Toddler’s skeleton changes knowledge of the past
Kelsey Gobroski / Sun Star Reporter
March 1, 2011
Last summer, archaeologists uncovered the 11,500-year-old skeleton of a cremated Ice Age toddler, the oldest subarctic North American to date. UAF archaeologists discovered the remains inside a structure built 10,000 years before the region’s earliest known house. Older artifacts also rest on the site. Scientists worked closely with Alaska Native groups to preserve the scientific and cultural implications of the discovery.
“People have been doing work up here for 80 years, and we’ve never found anything like this,” Potter said.
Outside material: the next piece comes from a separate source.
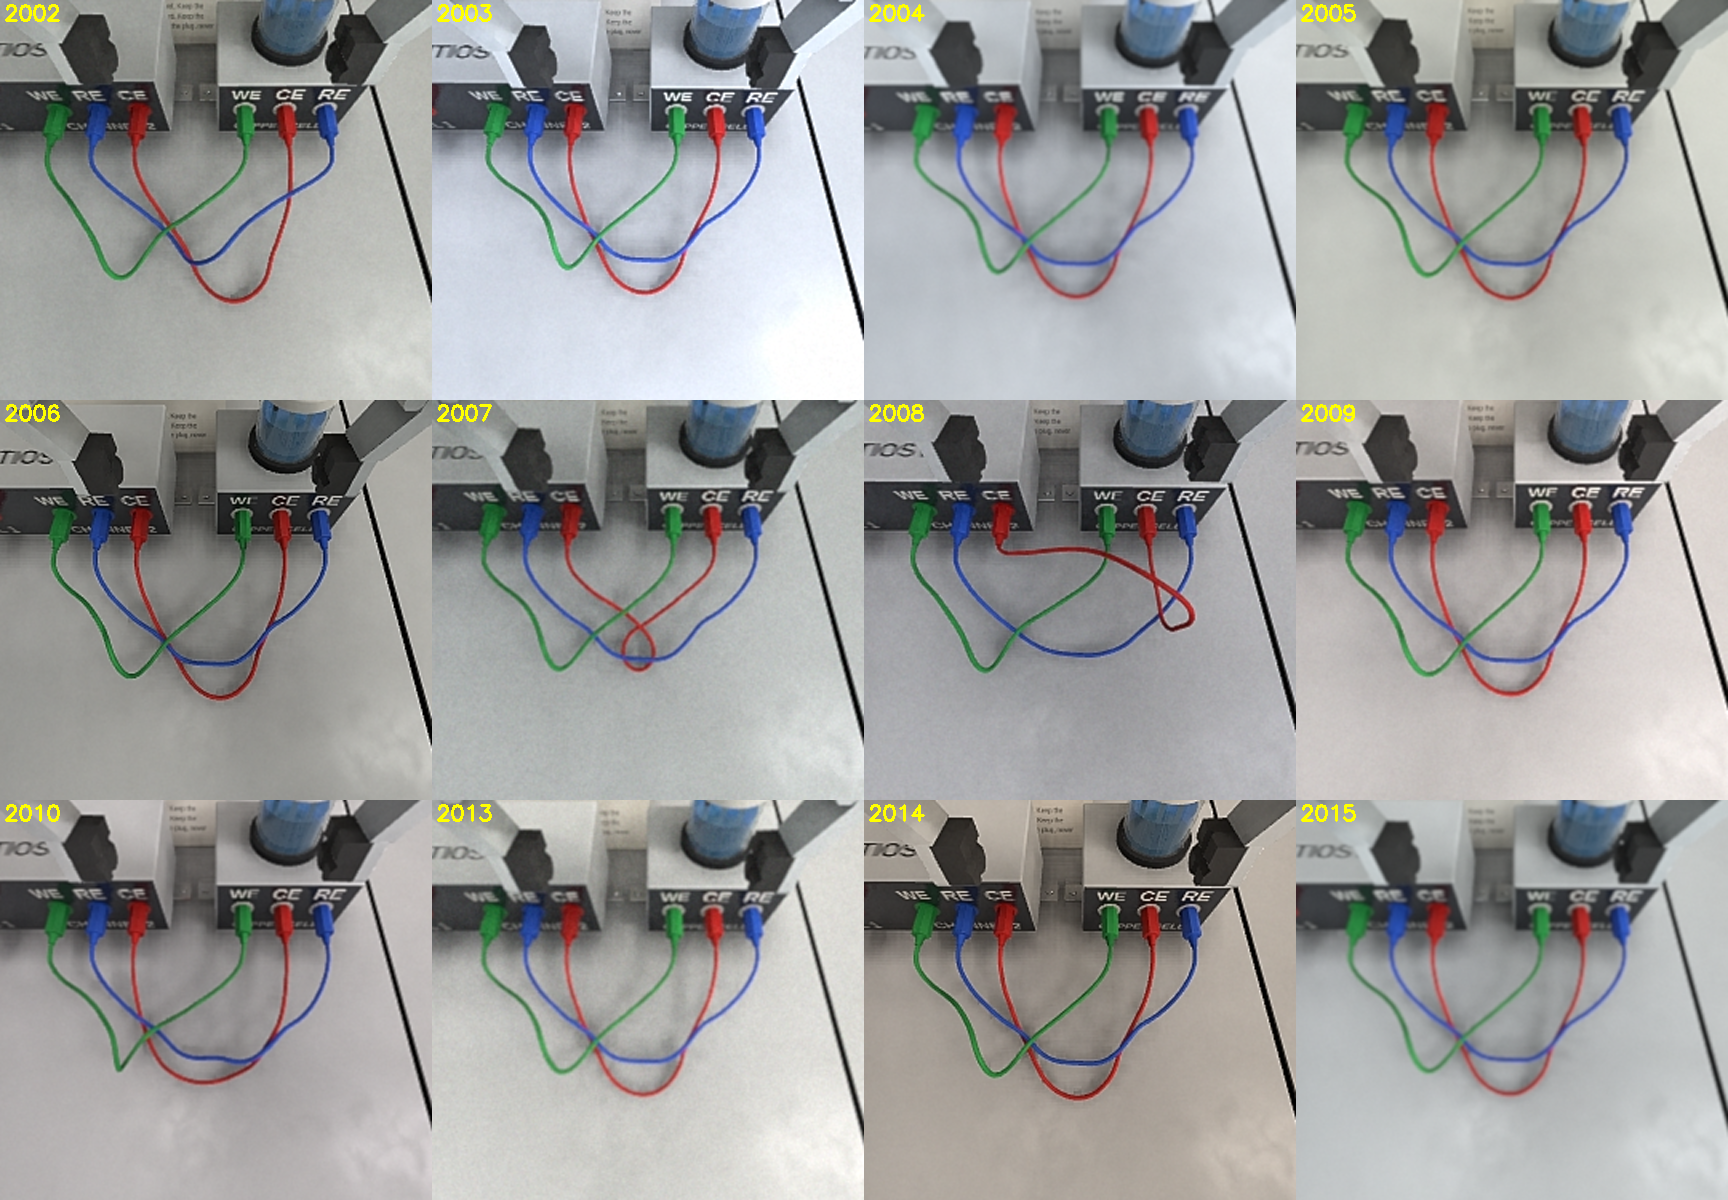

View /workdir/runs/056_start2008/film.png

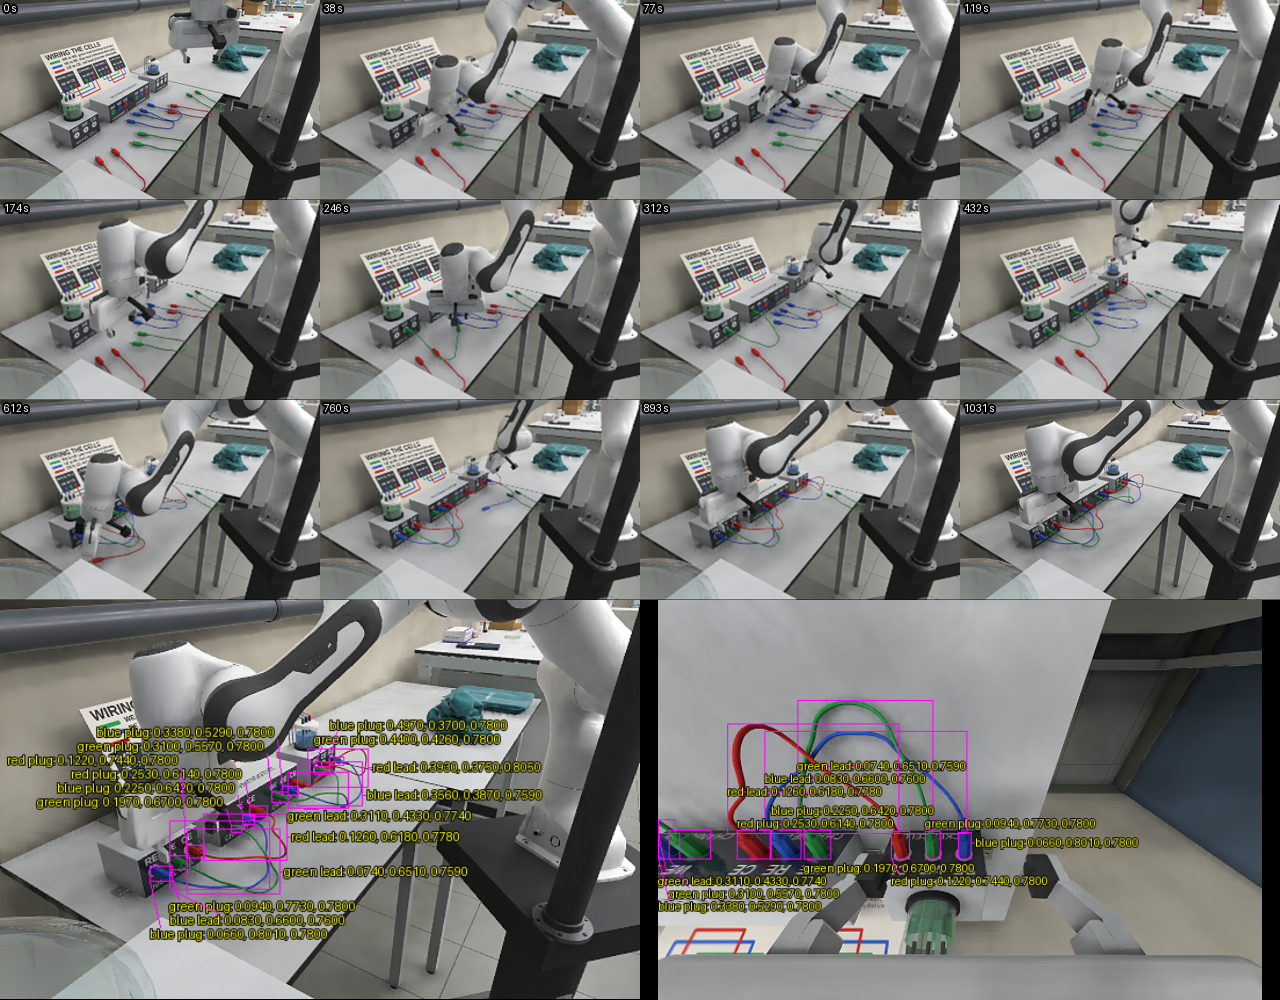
The findings appeared in the Feb. 25 edition of Science. Authors Ben Potter and Joel Irish, along with Alaska Native community representatives Joann Polston and Jerry Isaac, announced the find in the Brooks Building Gathering Room last Thursday, Feb. 24.
Over time, ancient Alaskan camps sprung up south of the Tanana River at a place known as Xaasaa Na’ [haw-saw naw], or Upward Sun River, beginning during a warm period about 13,000 years ago. Another temporary camp popped up during a cold snap 11,800 years ago. Three hundred years later, a family constructed a house and lived there until their toddler died.
People here probably didn’t build villages in the Ice Age. The fact that this family even built a house challenges notions about the mobility of early Alaskans, Potter said. The family probably didn’t live in the house more than a couple months, but the usual shelters of the time didn’t last longer than a few days.
Life back then probably centered around the hearth, Potter said. When the family’s 3-year-old died, they placed their child’s body in the pit, knees drawn up and back against the earth, Isaac said. They had transformed their hearth into a funeral pyre. Immediately after the cremation, they abandoned the house. The family may have moved elsewhere on the dunes, Potter said.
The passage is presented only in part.